The deck does not use the graveyard as a resource otherwise, so Frantic Inventory suddenly becomes a very attractive draw engine. Ally Warfield has put together a list that isn't particularly flashy but still a great choice for best-of-three matches. With just a bit more interaction, say, by adding Bonecrusher Giant, this can work well in best-of-one too. At the same time, when you take out the Borrowers, you've got yourself a nice budget Arena deck!
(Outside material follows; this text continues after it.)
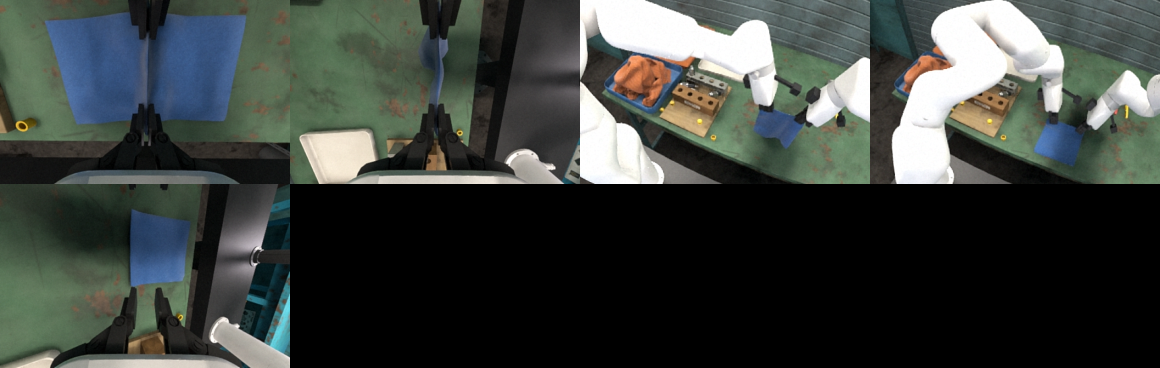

|Ally Warfield's Izzet Prowess|
Riddleform is a sleeper hit. It's yet another 3/3 flier, but its true power lies in being able to dodge board wipes. It helps you recover from those when your other creatures die and lets you scry as an added bonus. It's so good, it's part of pretty much every Standard Izzet list out there. This includes even more aggressive versions primarily made with best-of-one games in mind. For example this one:
|covertgoblue's Izzet Spells|
Izzet in Modern
Due to the format being nonrotating, it's unsurprising that Modern players usually first seek to improve an archetype that already used to perform well. Therefore, it is also not surprising that the only strong Modern deck with both Sprite Dragon and Stormwing Entity is Izzet Prowess. It is based on Monored Prowess, one of the cheapest Modern decks that also happens to be among the more powerful ones. The update simply adds the two new creatures and makes them synergistic with the old ones thanks to Of One Mind. This deck loves having good card draw, and if you can get this one to work, it is great. Adding a second color not only increases the amount of good, cheap prowess beaters, it also improves the quality of the sideboard by adding cheap counterspells.
The only other difference to the monored variants is the necessary inclusion of Mutagenic Growth, as well as the return of Gut Shot. Besides Manamorphose, you can use these two to call forth a turn two Stormwing Entity, one of the most attractive turn two plays there is for the deck. It's a rather simple, but very powerful formula that can help you breeze through online leagues and grab 5-0 records:
|SPIDERSPACE's Izzet Prowess, 5-0 at an Online League|
Bonus List: Grixis Tempo
Before the nerf of the companion mechanic, Lurrus was all over the place. The Dragon and the nightmarish Cat even helped Delver become a top-tier deck again, but then, there were just straight better ways of winning. The new Grixis Tempo still flies far under the radar. Taking this deck and surprising your opponents is highly recommended, even more so if you're facing lots of control opponents. A good friend of mine piloted his version to a Top 4 finish in an online tournament with close to a hundred players before the companion nerf and to another Top 8 after it. Here's the list — pre-Core Set 2021 — with which he did the latter:
|Siniša Onđoš's Grixis Delver, Top 8 at Modern Leaders #04 @ Magic Mage Masters|
I know, this is not an Izzet deck nor is it prowess-related, but it very much still is a spells-matter strategy. This is why I felt like including it, as it proves that Sprite Dragon and Of One Mind are powerful cards with applications in more than one deck. Here the latter synergizes greatly with Young Pyromancer, as it's a Human that creates non-Human tokens.
The rest of the deck just consists of more good stuff. Mishra's Bauble and Unearth were played in such strategies even before Lurrus. Now they more than justify the presence of the Cat in the main deck. If you can find a way to make its effect useful even without the companion mechanic, it is bound to do well.